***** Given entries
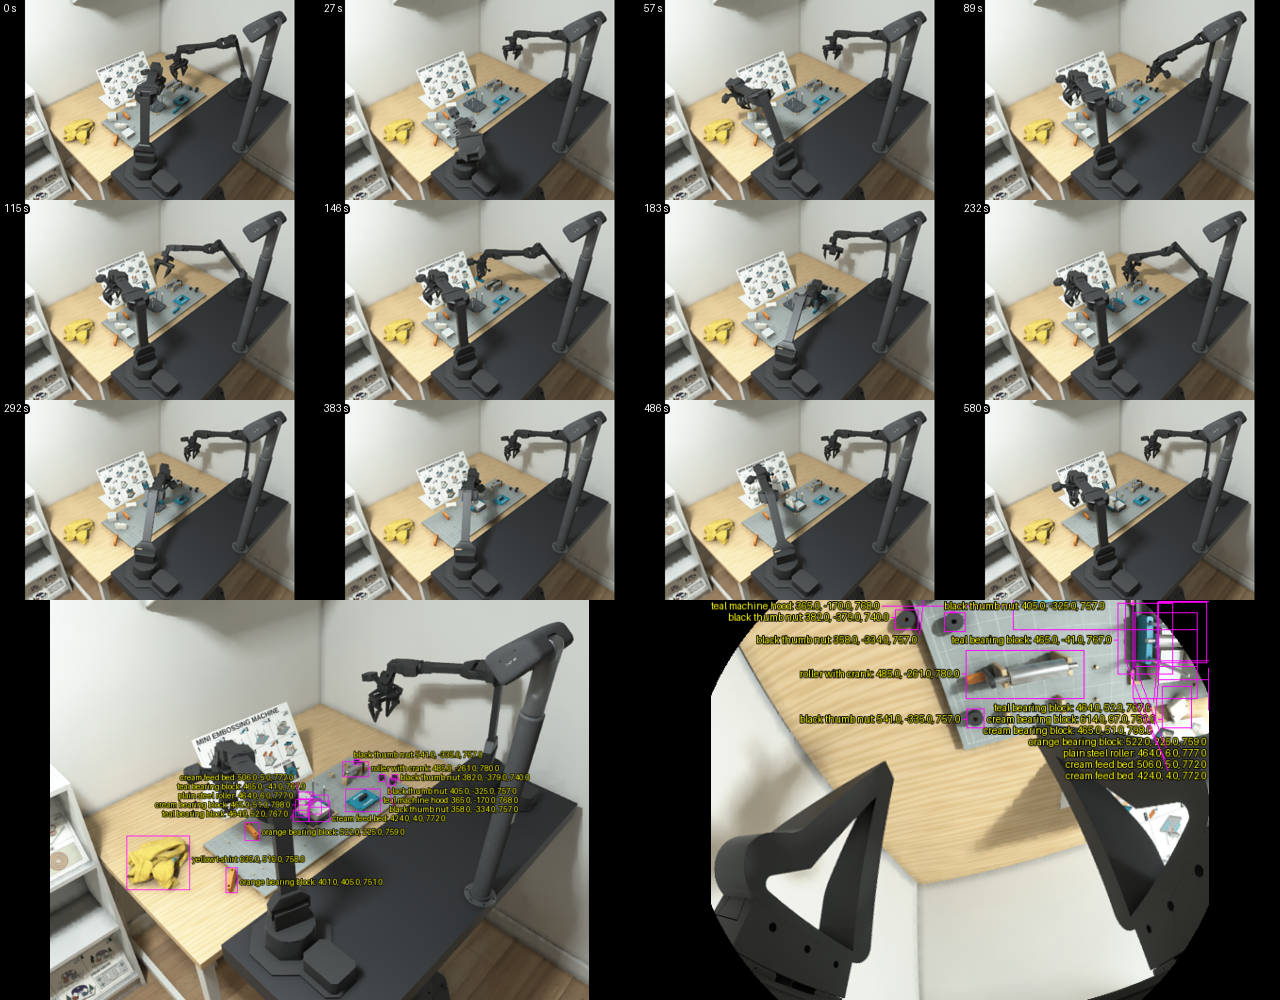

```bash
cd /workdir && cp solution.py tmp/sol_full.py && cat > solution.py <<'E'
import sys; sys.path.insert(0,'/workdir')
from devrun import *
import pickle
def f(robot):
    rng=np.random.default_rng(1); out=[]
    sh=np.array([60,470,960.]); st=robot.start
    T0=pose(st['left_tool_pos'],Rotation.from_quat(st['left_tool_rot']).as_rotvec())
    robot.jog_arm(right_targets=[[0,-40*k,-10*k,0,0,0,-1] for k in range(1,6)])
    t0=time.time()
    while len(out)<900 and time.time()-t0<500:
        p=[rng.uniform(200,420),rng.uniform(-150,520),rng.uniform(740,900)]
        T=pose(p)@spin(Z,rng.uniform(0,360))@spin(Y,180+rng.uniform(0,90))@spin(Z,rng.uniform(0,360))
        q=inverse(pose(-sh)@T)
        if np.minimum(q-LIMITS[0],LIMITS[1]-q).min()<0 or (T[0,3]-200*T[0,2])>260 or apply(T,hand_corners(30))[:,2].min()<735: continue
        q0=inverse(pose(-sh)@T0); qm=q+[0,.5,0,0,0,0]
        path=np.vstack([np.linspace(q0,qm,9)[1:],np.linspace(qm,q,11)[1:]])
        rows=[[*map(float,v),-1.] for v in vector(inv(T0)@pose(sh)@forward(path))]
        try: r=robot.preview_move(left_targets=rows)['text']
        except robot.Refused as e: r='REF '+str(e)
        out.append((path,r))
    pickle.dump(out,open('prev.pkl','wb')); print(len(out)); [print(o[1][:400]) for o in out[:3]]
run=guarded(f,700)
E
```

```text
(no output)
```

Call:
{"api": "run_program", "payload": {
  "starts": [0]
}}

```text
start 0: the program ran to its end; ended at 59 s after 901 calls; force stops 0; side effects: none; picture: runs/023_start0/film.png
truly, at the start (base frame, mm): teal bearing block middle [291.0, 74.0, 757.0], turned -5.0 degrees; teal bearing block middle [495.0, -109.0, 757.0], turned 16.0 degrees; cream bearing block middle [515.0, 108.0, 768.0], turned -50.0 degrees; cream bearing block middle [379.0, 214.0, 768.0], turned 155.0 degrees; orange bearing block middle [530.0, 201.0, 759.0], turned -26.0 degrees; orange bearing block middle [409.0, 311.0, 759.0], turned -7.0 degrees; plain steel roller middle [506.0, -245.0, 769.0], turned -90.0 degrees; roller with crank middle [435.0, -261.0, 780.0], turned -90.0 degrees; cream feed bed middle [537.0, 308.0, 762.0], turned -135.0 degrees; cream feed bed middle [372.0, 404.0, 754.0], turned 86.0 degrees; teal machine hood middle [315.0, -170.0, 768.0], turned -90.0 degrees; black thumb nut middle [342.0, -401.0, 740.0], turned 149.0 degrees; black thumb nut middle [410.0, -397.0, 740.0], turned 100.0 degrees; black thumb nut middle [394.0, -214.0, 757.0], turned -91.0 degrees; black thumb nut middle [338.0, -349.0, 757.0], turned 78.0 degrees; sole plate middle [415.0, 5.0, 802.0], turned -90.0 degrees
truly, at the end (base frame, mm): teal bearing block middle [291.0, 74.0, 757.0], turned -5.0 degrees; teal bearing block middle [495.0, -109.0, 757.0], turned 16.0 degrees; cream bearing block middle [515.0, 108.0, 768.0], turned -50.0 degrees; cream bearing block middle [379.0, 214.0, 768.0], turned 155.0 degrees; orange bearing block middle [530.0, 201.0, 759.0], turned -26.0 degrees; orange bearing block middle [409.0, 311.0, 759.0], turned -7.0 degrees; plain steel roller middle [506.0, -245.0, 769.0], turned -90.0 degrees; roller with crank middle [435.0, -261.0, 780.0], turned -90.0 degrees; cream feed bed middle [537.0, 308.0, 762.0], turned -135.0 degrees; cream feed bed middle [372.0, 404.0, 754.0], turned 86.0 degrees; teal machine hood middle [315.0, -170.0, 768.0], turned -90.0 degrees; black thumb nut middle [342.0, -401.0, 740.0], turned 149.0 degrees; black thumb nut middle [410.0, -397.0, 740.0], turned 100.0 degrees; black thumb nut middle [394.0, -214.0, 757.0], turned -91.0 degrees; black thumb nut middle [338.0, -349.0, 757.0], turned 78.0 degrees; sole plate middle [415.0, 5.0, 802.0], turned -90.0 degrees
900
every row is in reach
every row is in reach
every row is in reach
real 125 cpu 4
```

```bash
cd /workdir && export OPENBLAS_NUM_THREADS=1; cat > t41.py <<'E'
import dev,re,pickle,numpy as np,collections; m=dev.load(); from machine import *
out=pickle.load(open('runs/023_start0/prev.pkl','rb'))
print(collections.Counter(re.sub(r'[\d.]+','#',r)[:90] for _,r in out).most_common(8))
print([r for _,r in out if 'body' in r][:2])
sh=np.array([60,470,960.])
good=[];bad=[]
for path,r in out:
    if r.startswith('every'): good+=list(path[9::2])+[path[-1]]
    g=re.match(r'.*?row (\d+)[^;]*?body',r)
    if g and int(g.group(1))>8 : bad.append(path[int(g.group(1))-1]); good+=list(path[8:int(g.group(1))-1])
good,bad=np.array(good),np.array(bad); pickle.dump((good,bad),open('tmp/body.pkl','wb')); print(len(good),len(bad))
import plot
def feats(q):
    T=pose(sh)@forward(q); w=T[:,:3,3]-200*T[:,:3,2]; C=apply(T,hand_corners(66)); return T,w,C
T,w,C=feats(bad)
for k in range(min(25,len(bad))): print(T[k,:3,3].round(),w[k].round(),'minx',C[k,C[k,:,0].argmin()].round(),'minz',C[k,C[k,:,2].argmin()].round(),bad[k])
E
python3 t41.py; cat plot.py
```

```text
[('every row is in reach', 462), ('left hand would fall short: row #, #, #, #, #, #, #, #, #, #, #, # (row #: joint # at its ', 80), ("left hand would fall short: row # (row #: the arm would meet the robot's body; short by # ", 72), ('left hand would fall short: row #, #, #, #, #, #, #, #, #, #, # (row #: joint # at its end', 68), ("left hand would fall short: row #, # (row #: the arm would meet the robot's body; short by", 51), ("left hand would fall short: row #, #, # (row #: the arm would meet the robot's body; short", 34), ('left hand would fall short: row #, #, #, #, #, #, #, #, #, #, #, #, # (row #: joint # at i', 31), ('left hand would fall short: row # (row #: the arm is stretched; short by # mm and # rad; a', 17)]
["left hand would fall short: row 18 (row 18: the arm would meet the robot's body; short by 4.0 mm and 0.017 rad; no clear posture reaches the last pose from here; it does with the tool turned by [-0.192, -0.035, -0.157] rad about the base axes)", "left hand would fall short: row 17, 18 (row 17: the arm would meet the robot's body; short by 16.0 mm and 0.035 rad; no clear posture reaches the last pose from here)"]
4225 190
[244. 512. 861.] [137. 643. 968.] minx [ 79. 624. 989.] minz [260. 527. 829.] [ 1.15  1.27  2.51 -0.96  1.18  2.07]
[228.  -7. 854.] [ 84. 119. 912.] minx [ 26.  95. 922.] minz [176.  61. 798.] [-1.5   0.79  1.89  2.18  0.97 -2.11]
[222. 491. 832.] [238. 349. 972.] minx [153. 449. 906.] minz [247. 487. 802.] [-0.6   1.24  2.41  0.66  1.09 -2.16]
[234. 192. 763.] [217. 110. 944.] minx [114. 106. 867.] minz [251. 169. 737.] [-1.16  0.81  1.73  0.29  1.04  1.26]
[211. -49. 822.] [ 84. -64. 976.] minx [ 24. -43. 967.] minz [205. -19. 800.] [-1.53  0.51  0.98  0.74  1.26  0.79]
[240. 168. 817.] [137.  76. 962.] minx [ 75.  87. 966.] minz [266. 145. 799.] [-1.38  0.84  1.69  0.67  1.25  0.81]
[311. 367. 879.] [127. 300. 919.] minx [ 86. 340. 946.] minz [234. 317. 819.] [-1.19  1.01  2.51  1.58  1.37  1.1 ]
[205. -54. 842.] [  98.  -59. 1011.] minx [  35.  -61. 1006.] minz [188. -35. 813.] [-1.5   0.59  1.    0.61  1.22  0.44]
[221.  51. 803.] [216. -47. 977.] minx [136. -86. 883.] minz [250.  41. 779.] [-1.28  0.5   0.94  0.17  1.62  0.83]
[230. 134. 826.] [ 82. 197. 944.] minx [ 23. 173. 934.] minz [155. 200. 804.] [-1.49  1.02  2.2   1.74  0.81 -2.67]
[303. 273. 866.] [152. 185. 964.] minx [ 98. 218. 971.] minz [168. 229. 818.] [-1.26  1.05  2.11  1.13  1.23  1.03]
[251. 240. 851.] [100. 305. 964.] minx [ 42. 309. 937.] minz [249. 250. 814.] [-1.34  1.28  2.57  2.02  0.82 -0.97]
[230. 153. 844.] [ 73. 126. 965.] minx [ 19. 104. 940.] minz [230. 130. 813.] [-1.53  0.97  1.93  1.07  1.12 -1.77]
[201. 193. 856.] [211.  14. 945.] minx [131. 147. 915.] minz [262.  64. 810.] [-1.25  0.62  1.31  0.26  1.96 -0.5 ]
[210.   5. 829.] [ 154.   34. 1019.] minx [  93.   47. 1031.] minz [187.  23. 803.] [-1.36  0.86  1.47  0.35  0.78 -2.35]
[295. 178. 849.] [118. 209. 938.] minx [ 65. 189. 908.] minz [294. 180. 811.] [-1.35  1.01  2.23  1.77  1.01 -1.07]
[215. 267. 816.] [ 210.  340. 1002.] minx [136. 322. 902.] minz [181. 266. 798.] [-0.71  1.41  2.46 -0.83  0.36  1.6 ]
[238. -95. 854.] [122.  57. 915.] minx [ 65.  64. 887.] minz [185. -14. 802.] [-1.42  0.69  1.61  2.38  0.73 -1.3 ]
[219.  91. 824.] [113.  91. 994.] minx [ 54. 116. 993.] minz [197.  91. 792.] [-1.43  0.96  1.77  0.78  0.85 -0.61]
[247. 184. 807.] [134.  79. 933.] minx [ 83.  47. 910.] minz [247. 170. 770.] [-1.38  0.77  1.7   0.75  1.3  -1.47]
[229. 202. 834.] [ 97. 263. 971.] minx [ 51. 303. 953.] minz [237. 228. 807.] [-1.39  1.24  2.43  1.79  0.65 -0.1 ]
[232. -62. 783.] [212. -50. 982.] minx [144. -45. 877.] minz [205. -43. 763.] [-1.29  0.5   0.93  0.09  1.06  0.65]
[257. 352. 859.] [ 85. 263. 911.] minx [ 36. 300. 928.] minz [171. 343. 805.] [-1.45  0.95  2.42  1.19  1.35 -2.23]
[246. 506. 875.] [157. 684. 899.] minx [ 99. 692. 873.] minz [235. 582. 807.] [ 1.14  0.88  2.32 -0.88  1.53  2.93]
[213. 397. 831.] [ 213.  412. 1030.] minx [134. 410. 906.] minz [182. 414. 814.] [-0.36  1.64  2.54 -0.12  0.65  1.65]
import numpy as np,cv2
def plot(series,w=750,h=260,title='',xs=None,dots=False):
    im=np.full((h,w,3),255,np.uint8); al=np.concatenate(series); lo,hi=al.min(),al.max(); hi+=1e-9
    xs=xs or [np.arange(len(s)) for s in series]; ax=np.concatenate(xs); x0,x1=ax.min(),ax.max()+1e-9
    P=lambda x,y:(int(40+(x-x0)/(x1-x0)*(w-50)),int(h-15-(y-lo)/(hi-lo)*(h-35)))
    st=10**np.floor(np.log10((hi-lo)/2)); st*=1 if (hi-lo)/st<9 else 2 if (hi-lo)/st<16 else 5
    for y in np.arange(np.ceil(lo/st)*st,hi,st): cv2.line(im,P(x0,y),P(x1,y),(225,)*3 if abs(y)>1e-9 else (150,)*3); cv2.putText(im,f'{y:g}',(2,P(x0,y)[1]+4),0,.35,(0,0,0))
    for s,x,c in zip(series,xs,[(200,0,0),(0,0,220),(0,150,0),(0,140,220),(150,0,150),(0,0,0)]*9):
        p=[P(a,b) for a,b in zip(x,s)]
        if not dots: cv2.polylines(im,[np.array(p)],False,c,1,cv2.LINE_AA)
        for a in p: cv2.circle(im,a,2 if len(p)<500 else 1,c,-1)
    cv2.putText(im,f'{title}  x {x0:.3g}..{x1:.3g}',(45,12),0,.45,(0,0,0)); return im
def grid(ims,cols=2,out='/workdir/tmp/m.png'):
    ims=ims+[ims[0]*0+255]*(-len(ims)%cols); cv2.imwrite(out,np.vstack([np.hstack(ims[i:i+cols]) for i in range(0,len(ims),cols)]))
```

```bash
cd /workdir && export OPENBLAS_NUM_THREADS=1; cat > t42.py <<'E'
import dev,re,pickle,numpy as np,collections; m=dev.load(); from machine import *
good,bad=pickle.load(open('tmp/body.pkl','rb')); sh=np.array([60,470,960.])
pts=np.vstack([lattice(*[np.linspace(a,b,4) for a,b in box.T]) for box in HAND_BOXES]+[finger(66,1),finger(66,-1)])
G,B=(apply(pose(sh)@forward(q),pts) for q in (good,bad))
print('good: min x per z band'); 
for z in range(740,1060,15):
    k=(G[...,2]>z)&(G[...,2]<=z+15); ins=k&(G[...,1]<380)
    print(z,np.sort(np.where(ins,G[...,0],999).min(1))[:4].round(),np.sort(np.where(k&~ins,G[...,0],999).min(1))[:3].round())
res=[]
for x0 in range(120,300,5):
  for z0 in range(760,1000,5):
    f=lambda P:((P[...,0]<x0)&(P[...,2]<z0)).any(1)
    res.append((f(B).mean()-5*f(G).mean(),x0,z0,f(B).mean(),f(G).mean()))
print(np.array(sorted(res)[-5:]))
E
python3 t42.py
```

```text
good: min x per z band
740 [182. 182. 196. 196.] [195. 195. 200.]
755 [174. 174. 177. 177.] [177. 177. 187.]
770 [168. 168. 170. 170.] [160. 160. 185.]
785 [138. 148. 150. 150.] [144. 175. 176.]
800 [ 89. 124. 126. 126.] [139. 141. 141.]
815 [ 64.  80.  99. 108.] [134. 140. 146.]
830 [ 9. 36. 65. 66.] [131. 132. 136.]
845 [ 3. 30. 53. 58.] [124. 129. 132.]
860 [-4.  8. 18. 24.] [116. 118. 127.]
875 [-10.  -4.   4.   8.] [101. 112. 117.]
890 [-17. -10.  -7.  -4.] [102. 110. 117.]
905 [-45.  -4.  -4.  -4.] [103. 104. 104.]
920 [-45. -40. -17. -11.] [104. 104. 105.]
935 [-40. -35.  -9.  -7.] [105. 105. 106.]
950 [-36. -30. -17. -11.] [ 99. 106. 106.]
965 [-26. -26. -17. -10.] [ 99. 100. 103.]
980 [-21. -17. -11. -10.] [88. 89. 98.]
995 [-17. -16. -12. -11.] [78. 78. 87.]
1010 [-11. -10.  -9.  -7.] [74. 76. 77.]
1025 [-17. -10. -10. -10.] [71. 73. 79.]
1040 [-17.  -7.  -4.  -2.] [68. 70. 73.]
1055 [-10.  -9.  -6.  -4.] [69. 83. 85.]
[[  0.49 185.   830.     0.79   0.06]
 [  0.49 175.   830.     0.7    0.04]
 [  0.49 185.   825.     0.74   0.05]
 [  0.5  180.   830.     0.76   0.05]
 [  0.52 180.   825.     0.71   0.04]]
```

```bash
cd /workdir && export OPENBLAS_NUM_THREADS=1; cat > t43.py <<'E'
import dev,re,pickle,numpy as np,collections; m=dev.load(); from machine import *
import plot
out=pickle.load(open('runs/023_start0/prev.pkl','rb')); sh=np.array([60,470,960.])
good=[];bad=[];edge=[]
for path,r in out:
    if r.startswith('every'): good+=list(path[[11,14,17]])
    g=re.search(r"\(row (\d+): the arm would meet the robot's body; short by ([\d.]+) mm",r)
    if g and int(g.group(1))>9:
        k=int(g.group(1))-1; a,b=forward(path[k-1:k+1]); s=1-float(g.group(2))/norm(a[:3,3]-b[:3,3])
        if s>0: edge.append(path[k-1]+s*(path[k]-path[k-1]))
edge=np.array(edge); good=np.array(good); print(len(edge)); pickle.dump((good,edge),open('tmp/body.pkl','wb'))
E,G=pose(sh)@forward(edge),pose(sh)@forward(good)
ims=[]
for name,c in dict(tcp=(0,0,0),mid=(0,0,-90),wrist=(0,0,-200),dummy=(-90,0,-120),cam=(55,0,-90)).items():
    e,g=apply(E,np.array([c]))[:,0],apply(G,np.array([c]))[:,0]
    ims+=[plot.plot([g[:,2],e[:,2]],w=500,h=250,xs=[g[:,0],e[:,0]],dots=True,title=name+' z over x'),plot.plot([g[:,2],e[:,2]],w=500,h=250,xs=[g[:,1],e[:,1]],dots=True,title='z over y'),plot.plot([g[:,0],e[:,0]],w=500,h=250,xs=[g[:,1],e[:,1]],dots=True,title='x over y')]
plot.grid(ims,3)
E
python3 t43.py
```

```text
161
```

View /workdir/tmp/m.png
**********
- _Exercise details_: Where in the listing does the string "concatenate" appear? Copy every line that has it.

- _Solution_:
    im=np.full((h,w,3),255,np.uint8); al=np.concatenate(series); lo,hi=al.min(),al.max(); hi+=1e-9
    xs=xs or [np.arange(len(s)) for s in series]; ax=np.concatenate(xs); x0,x1=ax.min(),ax.max()+1e-9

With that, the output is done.